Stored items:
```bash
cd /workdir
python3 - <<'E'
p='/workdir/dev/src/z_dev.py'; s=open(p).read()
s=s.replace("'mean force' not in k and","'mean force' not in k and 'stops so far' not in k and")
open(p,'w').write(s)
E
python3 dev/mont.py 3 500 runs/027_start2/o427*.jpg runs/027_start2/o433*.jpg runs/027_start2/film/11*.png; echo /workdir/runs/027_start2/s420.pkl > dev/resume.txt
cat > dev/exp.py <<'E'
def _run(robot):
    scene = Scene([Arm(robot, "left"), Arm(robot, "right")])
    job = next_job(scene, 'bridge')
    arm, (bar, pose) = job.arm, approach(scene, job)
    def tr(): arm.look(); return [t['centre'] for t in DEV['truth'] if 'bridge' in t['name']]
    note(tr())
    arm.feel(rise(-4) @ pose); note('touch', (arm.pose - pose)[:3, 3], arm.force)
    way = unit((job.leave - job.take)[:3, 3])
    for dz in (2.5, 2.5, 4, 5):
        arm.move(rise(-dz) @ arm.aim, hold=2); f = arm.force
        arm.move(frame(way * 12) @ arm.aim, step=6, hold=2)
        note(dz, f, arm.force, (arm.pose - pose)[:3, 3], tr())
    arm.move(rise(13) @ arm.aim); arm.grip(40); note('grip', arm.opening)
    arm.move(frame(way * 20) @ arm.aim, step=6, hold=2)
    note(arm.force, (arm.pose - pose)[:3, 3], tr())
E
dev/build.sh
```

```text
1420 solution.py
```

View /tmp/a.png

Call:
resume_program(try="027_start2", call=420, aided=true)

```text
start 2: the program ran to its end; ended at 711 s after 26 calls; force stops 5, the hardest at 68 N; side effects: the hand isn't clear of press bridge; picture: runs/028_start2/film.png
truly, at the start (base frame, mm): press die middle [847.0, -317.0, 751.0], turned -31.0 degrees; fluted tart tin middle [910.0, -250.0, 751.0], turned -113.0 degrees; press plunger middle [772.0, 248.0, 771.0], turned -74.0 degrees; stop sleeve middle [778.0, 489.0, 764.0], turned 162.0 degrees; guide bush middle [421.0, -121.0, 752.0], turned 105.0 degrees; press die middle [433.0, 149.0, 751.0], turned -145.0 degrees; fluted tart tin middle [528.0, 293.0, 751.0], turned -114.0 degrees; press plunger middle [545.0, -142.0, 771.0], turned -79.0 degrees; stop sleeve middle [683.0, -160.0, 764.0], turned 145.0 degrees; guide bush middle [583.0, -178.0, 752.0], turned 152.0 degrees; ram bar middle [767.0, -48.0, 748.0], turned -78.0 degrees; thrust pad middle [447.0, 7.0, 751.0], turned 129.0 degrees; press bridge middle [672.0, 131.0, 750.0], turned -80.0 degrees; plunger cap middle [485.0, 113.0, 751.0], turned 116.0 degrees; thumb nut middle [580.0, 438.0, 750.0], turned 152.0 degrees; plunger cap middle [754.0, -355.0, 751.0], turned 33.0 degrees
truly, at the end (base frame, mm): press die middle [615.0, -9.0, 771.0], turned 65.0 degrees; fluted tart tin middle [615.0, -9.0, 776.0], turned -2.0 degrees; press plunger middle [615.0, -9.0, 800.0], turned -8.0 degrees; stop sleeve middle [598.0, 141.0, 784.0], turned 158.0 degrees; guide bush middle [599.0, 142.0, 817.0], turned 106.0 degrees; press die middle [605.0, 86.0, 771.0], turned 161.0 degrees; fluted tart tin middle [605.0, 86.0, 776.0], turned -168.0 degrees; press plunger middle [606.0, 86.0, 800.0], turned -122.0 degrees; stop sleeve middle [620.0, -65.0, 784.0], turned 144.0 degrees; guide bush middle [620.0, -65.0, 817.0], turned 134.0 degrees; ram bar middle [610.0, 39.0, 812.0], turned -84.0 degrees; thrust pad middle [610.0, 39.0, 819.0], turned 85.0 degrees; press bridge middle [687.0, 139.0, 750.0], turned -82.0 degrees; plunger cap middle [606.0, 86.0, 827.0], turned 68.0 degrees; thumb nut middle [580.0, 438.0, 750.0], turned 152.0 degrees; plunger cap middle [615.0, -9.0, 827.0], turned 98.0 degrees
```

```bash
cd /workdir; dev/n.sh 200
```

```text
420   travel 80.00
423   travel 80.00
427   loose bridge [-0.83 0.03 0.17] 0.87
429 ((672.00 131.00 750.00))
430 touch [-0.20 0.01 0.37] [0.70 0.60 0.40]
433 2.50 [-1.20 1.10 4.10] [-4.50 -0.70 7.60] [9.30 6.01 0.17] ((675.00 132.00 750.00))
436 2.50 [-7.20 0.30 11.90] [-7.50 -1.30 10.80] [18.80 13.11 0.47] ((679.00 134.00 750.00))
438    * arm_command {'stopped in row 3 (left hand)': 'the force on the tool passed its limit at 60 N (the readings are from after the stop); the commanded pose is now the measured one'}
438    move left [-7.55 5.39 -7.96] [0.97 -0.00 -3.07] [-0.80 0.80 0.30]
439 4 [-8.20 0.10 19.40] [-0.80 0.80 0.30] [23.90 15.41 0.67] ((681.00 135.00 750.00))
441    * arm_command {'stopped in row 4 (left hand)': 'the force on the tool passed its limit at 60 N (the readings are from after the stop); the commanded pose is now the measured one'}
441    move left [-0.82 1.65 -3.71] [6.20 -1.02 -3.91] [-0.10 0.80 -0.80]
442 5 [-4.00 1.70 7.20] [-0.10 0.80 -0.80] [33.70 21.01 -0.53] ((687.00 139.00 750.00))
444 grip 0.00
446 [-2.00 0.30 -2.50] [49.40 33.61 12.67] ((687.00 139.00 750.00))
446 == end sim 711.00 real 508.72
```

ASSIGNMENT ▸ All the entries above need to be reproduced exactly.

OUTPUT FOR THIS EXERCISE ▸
```bash
cd /workdir
python3 - <<'E'
p='/workdir/dev/src/z_dev.py'; s=open(p).read()
s=s.replace("'mean force' not in k and","'mean force' not in k and 'stops so far' not in k and")
open(p,'w').write(s)
E
python3 dev/mont.py 3 500 runs/027_start2/o427*.jpg runs/027_start2/o433*.jpg runs/027_start2/film/11*.png; echo /workdir/runs/027_start2/s420.pkl > dev/resume.txt
cat > dev/exp.py <<'E'
def _run(robot):
    scene = Scene([Arm(robot, "left"), Arm(robot, "right")])
    job = next_job(scene, 'bridge')
    arm, (bar, pose) = job.arm, approach(scene, job)
    def tr(): arm.look(); return [t['centre'] for t in DEV['truth'] if 'bridge' in t['name']]
    note(tr())
    arm.feel(rise(-4) @ pose); note('touch', (arm.pose - pose)[:3, 3], arm.force)
    way = unit((job.leave - job.take)[:3, 3])
    for dz in (2.5, 2.5, 4, 5):
        arm.move(rise(-dz) @ arm.aim, hold=2); f = arm.force
        arm.move(frame(way * 12) @ arm.aim, step=6, hold=2)
        note(dz, f, arm.force, (arm.pose - pose)[:3, 3], tr())
    arm.move(rise(13) @ arm.aim); arm.grip(40); note('grip', arm.opening)
    arm.move(frame(way * 20) @ arm.aim, step=6, hold=2)
    note(arm.force, (arm.pose - pose)[:3, 3], tr())
E
dev/build.sh
```

```text
1420 solution.py
```

View /tmp/a.png

Call:
resume_program(try="027_start2", call=420, aided=true)

```text
start 2: the program ran to its end; ended at 711 s after 26 calls; force stops 5, the hardest at 68 N; side effects: the hand isn't clear of press bridge; picture: runs/028_start2/film.png
truly, at the start (base frame, mm): press die middle [847.0, -317.0, 751.0], turned -31.0 degrees; fluted tart tin middle [910.0, -250.0, 751.0], turned -113.0 degrees; press plunger middle [772.0, 248.0, 771.0], turned -74.0 degrees; stop sleeve middle [778.0, 489.0, 764.0], turned 162.0 degrees; guide bush middle [421.0, -121.0, 752.0], turned 105.0 degrees; press die middle [433.0, 149.0, 751.0], turned -145.0 degrees; fluted tart tin middle [528.0, 293.0, 751.0], turned -114.0 degrees; press plunger middle [545.0, -142.0, 771.0], turned -79.0 degrees; stop sleeve middle [683.0, -160.0, 764.0], turned 145.0 degrees; guide bush middle [583.0, -178.0, 752.0], turned 152.0 degrees; ram bar middle [767.0, -48.0, 748.0], turned -78.0 degrees; thrust pad middle [447.0, 7.0, 751.0], turned 129.0 degrees; press bridge middle [672.0, 131.0, 750.0], turned -80.0 degrees; plunger cap middle [485.0, 113.0, 751.0], turned 116.0 degrees; thumb nut middle [580.0, 438.0, 750.0], turned 152.0 degrees; plunger cap middle [754.0, -355.0, 751.0], turned 33.0 degrees
truly, at the end (base frame, mm): press die middle [615.0, -9.0, 771.0], turned 65.0 degrees; fluted tart tin middle [615.0, -9.0, 776.0], turned -2.0 degrees; press plunger middle [615.0, -9.0, 800.0], turned -8.0 degrees; stop sleeve middle [598.0, 141.0, 784.0], turned 158.0 degrees; guide bush middle [599.0, 142.0, 817.0], turned 106.0 degrees; press die middle [605.0, 86.0, 771.0], turned 161.0 degrees; fluted tart tin middle [605.0, 86.0, 776.0], turned -168.0 degrees; press plunger middle [606.0, 86.0, 800.0], turned -122.0 degrees; stop sleeve middle [620.0, -65.0, 784.0], turned 144.0 degrees; guide bush middle [620.0, -65.0, 817.0], turned 134.0 degrees; ram bar middle [610.0, 39.0, 812.0], turned -84.0 degrees; thrust pad middle [610.0, 39.0, 819.0], turned 85.0 degrees; press bridge middle [687.0, 139.0, 750.0], turned -82.0 degrees; plunger cap middle [606.0, 86.0, 827.0], turned 68.0 degrees; thumb nut middle [580.0, 438.0, 750.0], turned 152.0 degrees; plunger cap middle [615.0, -9.0, 827.0], turned 98.0 degrees
```

```bash
cd /workdir; dev/n.sh 200
```

```text
420   travel 80.00
423   travel 80.00
427   loose bridge [-0.83 0.03 0.17] 0.87
429 ((672.00 131.00 750.00))
430 touch [-0.20 0.01 0.37] [0.70 0.60 0.40]
433 2.50 [-1.20 1.10 4.10] [-4.50 -0.70 7.60] [9.30 6.01 0.17] ((675.00 132.00 750.00))
436 2.50 [-7.20 0.30 11.90] [-7.50 -1.30 10.80] [18.80 13.11 0.47] ((679.00 134.00 750.00))
438    * arm_command {'stopped in row 3 (left hand)': 'the force on the tool passed its limit at 60 N (the readings are from after the stop); the commanded pose is now the measured one'}
438    move left [-7.55 5.39 -7.96] [0.97 -0.00 -3.07] [-0.80 0.80 0.30]
439 4 [-8.20 0.10 19.40] [-0.80 0.80 0.30] [23.90 15.41 0.67] ((681.00 135.00 750.00))
441    * arm_command {'stopped in row 4 (left hand)': 'the force on the tool passed its limit at 60 N (the readings are from after the stop); the commanded pose is now the measured one'}
441    move left [-0.82 1.65 -3.71] [6.20 -1.02 -3.91] [-0.10 0.80 -0.80]
442 5 [-4.00 1.70 7.20] [-0.10 0.80 -0.80] [33.70 21.01 -0.53] ((687.00 139.00 750.00))
444 grip 0.00
446 [-2.00 0.30 -2.50] [49.40 33.61 12.67] ((687.00 139.00 750.00))
446 == end sim 711.00 real 508.72
```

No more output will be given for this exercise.